There is a doctor (Minnie Driver) holding on to problematic sports car as the last memory of her husband (Tom Burke) who she loses to cancer (‘On a Serpentine Road, With the Top Down’). ‘The Night Girl Finds a Day Boy’ is just that — a girl with delayed sleep phase syndrome (Zoë Chao) meets a teacher (Gbenga Akinnagbe) but their dating is fraught with circadian rhythm difficulties.

‘Strangers on a (Dublin) Train’, Lucy Boynton and Kit Harington, decide to go old school and not exchange numbers. They plan to meet at the station in two weeks, but the lockdown comes in the way. A stand-up comic (Dominique Fishback) remembers her schoolgirl crush (Isaac Powell), which stubbornly stayed in best-friends zone in ‘A Life Plan for Two, Followed by One’.

Modern Love Season 2

Episodes: 8

Run time: 30- 35 minutes

Creator: John Carney

Starring: Gbenga Akinnagbe, Susan Blackwell, Lucy Boynton, Tom Burke, Zoë Chao, Maria Dizzia, Minnie Driver, Grace Edwards, Dominique Fishback, Briana M. Aponte, Kathryn Gallagher, Kit Harington, Garrett Hedlund, Telci Huynh, Nikki M. James, Tobias Menzies, Aparna Nancherla, Sophie Okonedo, Larry Owens, Zane Pais, Anna Paquin, Isaac Powell, Ben Rappaport, Milan Ray, Jack Reynor, Miranda Richardson, Marquis Rodriguez, James Scully, Zuzanna Szadkowski, Lulu Wilson, Don Wycherley, Jeena Yi

Storyline: Eight urban love stories across age, space and preference

A young girl (Pearl Zeldin) tries to figure out her sexuality through social media quizzes in ‘Am I…? Maybe This Quiz Will Tell Me’ while ‘In the Waiting Room of Estranged Spouses’ sees two betrayed people (Anna Paquin and Garrett Hedlund) form a connection at their therapist’s office.
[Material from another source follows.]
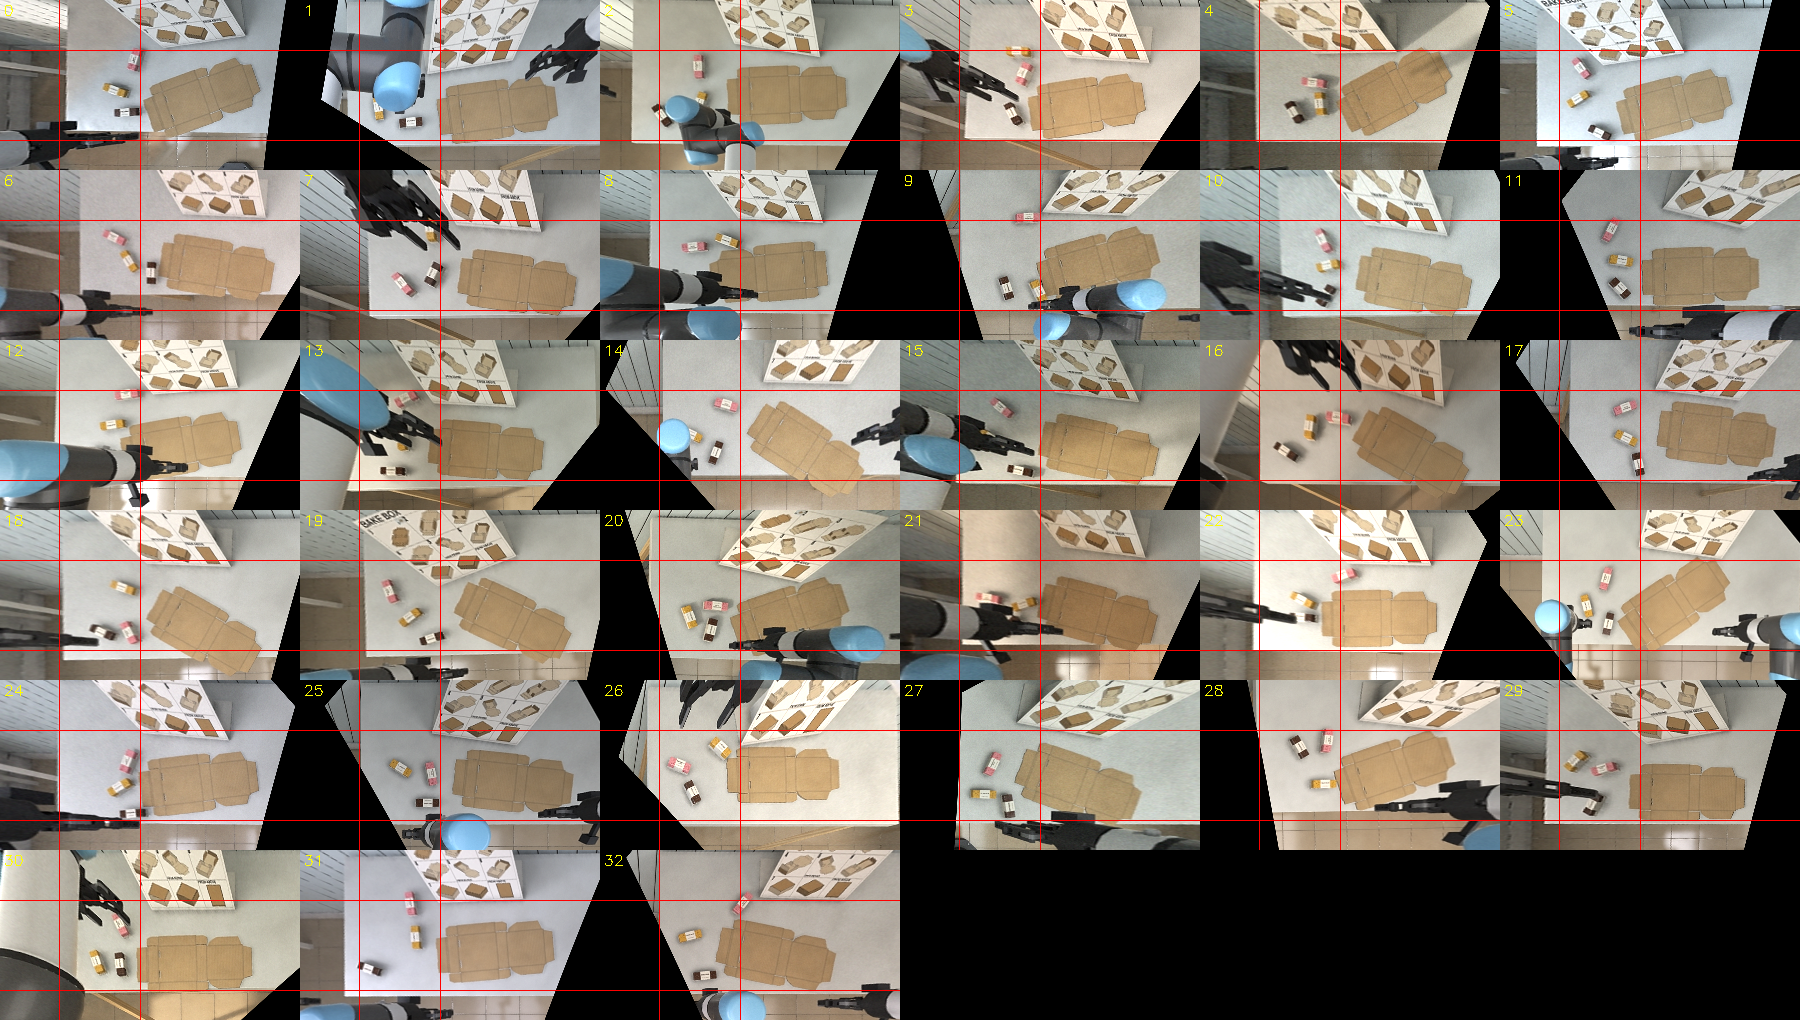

‘How Do You Remember Me?’ looks at memory as two young men (Marquis Rodriguez and Zane Pais) meet each other on the street and remember their date very differently. A long-divorced couple (Sophie Okonedo and Tobias Menzies) get back together just in time for a dreadful diagnosis in ‘Second Embrace, With Hearts and Eyes Open.’

‘On a Serpentine…’ was interesting for the importance we give to objects and also the echoes of that heart-breaking O. Henry short story, ‘The Gift of the Magi’. ‘Strangers on a (Dublin) Train’ was likeable for its timeliness and timelessness. Also, who knew Harington was a Bonafide rom-com star hiding as he had been under all those chips Jon Snow carries on his shoulder? There is a nudge, nudge wink, wink reference to Game of Thrones as well. Miranda Richardson has fun as the pothead mum.

Though ‘Second Embrace…’ has all the clichés, it is still moving and lot of the credit goes to Menzies who we know from The Crown is a great husband and father and Okonedo’s character is called Elizabeth for goodness sake!

While the other stories did not work for me — being too busy (‘Am I…) gimmicky (‘How Do You Remember Me?’), laboured (‘In the Waiting Room…), twee (‘The Night Girl…) or inaccessible (‘A Life Plan…’), it does not mean they will not work for anyone. And that is the appeal of Modern Love —there is something for everyone.